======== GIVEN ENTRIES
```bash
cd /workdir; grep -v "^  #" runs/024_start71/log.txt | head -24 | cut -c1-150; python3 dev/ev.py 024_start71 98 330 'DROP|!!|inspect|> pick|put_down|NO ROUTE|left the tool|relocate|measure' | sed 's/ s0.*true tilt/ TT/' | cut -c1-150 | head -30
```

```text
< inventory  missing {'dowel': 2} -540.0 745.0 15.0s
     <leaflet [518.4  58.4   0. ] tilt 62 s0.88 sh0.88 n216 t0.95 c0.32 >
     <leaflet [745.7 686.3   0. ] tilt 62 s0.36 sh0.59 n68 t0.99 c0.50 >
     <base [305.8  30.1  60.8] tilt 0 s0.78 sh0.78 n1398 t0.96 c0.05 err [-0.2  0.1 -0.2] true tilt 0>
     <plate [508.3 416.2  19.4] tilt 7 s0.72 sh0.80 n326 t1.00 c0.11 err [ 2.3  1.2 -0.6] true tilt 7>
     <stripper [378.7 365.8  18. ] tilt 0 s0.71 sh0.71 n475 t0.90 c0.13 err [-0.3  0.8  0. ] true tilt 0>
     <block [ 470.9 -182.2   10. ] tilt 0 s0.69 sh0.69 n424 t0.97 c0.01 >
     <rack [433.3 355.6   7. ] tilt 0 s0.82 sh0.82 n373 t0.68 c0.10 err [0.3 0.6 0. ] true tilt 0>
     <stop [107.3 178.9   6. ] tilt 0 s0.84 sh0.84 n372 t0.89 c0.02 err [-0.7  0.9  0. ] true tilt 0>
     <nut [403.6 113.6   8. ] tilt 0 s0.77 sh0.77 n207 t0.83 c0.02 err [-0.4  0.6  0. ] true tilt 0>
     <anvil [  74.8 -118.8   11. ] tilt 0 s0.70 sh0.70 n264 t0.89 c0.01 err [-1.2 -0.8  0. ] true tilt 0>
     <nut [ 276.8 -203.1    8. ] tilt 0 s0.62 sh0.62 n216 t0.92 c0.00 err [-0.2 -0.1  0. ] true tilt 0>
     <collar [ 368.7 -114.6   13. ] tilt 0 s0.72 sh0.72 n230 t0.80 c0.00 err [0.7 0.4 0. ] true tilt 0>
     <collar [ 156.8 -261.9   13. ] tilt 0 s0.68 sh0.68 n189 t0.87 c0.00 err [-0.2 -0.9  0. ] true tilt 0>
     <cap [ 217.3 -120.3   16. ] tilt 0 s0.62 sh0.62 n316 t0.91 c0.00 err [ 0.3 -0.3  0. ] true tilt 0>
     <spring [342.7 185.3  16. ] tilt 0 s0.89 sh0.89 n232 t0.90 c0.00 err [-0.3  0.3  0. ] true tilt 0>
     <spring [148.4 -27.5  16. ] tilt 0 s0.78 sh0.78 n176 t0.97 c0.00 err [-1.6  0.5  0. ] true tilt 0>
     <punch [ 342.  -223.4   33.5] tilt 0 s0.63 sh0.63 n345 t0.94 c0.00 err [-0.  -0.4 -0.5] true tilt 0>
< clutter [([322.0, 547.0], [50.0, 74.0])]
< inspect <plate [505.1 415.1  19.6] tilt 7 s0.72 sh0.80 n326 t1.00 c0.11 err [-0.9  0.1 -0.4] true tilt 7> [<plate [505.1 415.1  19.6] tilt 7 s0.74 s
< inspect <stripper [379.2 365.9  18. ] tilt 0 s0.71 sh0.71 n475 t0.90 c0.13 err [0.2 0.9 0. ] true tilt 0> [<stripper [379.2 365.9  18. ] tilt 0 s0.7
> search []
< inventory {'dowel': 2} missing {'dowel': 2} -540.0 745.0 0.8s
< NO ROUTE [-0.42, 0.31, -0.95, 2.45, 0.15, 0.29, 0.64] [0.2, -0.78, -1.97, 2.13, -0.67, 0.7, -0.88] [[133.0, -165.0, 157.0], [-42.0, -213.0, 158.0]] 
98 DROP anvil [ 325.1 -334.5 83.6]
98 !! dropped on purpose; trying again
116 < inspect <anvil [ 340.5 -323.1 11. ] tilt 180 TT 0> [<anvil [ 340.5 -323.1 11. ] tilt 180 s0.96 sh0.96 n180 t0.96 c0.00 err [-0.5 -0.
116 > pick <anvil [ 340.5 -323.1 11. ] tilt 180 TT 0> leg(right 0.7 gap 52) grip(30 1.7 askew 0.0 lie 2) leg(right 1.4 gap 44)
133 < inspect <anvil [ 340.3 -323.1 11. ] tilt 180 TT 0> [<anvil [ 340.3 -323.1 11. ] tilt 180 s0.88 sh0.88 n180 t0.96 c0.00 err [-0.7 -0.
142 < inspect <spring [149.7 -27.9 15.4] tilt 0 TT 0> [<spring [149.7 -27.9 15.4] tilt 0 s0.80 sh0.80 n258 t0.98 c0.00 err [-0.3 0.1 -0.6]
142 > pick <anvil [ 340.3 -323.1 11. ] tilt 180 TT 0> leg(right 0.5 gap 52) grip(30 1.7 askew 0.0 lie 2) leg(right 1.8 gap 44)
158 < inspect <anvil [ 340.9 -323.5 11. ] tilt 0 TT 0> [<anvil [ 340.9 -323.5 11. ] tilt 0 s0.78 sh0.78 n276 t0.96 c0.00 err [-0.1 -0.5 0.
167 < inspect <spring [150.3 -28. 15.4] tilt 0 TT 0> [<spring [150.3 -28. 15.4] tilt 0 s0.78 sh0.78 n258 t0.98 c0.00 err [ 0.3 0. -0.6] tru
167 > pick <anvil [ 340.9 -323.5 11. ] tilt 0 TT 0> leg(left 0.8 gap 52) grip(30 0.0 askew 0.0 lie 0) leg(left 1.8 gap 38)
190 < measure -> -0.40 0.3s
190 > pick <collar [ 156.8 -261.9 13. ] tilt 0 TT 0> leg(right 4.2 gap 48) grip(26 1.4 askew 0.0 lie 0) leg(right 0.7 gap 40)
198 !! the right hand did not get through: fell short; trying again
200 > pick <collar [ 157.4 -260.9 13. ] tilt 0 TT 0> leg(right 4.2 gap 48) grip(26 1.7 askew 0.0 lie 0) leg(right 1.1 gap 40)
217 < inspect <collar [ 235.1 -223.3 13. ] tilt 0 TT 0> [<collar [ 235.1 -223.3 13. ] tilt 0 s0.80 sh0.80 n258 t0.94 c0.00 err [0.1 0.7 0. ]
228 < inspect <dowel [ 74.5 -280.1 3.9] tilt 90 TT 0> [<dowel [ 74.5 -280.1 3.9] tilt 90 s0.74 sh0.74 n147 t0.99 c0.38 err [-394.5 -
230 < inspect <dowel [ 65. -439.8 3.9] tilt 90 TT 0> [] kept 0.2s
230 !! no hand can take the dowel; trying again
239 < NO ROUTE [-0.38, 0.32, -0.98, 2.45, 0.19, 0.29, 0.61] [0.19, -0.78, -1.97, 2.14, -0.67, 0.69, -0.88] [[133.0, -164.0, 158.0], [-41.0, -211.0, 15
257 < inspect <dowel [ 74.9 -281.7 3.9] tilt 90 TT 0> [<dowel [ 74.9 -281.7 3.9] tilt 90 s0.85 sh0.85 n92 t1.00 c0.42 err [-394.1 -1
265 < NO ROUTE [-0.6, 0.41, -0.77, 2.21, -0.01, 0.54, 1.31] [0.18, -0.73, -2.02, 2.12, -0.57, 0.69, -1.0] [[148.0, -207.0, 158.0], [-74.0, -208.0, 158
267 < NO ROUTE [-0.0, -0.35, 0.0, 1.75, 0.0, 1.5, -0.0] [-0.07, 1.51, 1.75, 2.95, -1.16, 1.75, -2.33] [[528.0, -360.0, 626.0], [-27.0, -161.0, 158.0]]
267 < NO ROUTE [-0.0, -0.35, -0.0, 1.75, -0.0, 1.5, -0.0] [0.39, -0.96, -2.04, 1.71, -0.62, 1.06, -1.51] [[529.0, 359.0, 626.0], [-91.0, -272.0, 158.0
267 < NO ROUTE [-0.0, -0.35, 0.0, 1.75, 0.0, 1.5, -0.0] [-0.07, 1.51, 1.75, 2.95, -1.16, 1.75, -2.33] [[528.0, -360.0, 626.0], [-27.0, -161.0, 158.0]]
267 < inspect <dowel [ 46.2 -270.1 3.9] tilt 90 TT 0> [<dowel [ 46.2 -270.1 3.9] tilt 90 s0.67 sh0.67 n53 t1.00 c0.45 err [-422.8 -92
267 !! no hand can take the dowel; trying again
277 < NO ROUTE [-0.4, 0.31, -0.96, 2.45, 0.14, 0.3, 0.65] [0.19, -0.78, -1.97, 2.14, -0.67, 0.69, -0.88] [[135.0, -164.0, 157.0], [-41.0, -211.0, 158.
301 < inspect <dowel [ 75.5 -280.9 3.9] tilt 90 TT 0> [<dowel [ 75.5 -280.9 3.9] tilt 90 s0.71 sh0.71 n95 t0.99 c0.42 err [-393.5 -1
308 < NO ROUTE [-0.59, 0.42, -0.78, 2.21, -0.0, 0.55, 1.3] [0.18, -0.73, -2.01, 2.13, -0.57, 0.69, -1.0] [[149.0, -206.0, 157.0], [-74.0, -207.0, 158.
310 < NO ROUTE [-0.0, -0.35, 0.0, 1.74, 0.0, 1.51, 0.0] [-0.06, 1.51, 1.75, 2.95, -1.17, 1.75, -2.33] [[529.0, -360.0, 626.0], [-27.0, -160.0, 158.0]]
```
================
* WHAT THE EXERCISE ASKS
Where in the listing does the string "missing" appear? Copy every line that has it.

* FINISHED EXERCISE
< inventory  missing {'dowel': 2} -540.0 745.0 15.0s
< inventory {'dowel': 2} missing {'dowel': 2} -540.0 745.0 0.8s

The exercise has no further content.